Director Ross Bell said the significant drop in cannabis use - from 39 per
cent of secondary school students in 2001 to 27 per cent last year - was a
good shift as the drug affected adolescent brain development.

He believed New Zealand's long-running anti-smoking campaign, focusing on
how smoking damages the lungs, had influenced teens' perception of all
forms of smoking.

"Young people are transferring the view that smoking is bad for you to
anything they smoke, whether it's pot or tobacco."

European drug experts have also made the link. Britain's The Guardian
reported last month that smoking bans meant it had become less socially
acceptable to smoke cigarettes, and marijuana joints, in public.

"A lot of young people are strongly anti-cigarette smoking and as society
changes the way it views tobacco it seems to be changing attitudes to
cannabis as well," Paul Griffiths, of the European monitoring centre for
drugs, told the newspaper.

Mr Bell said the situation was slightly different in Europe, where
cannabis was mixed with tobacco before smoking.
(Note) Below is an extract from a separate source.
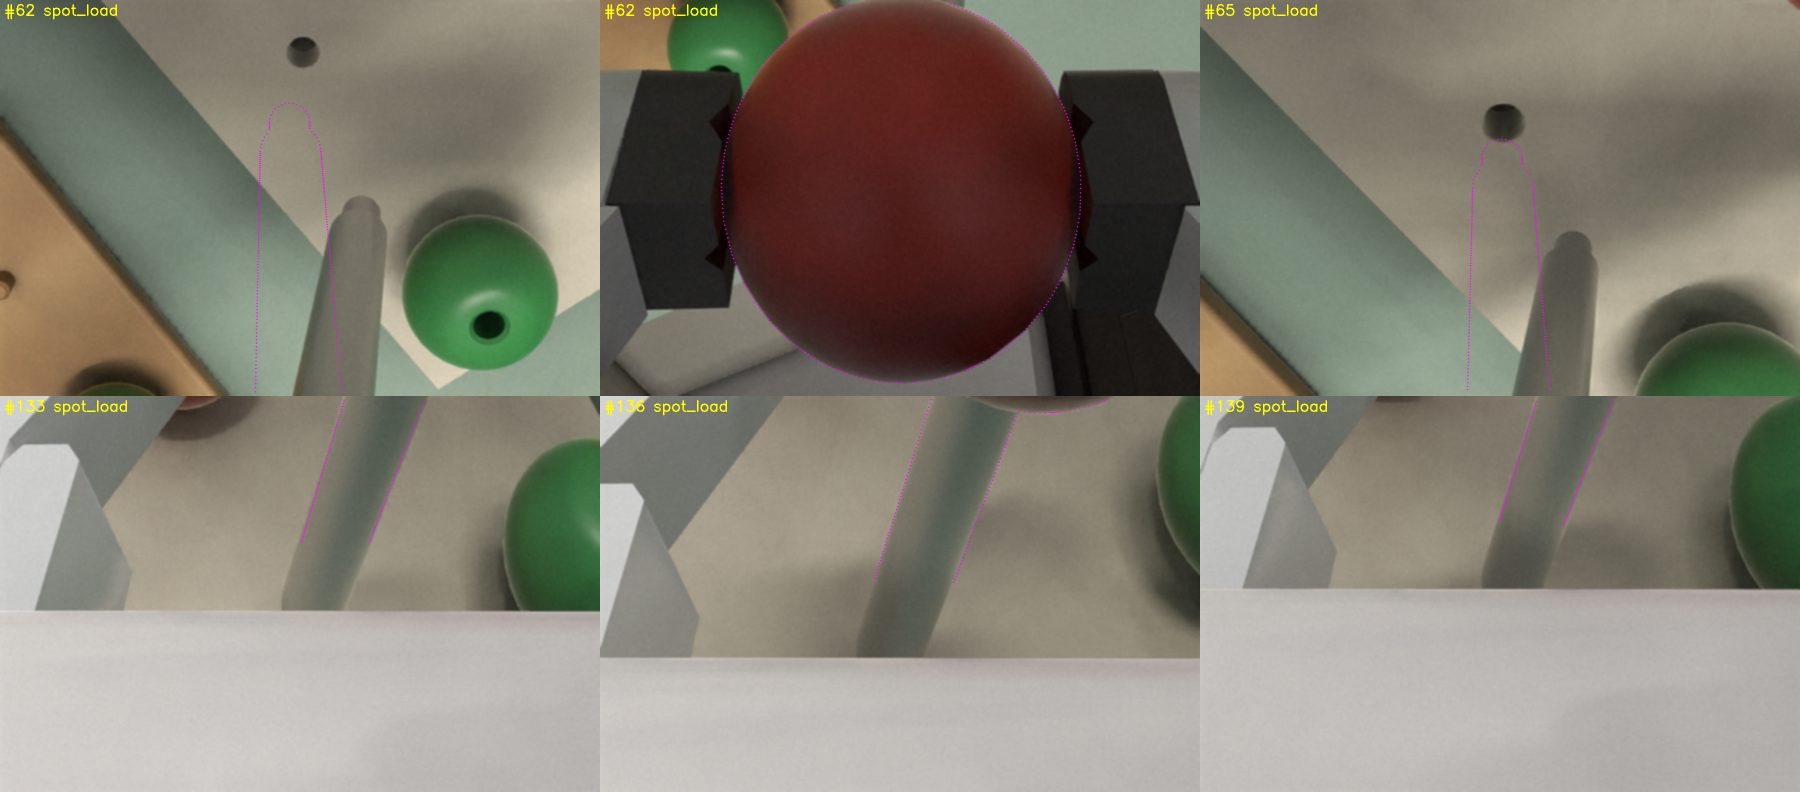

He said New Zealand's fall in tobacco use had been expected, but the
cannabis drop was surprising. "Though we do know a lot of cannabis smokers
are also tobacco smokers."

British rates of marijuana use are also lower with just 20 per cent of
British youth smoking the drug in 2000, falling to 15.6 per cent last
year, The Guardian reported.

Cannabis remains the main illicit drug used by Kiwis - and the most used
drug worldwide - with a 2006 survey finding around 80 per cent of New
Zealanders had tried the drug.

WAITING TO INHALE

2001 - 2007

Tried smoking cigarettes: 52 per cent - 32 per cent

Smoke cigarettes weekly: 16 per cent - 8 per cent

Tried cannabis: 39 per cent - 27 per cent

Source: Youth07, the Health and Wellbeing of Secondary School Students in
New Zealand, Auckland University.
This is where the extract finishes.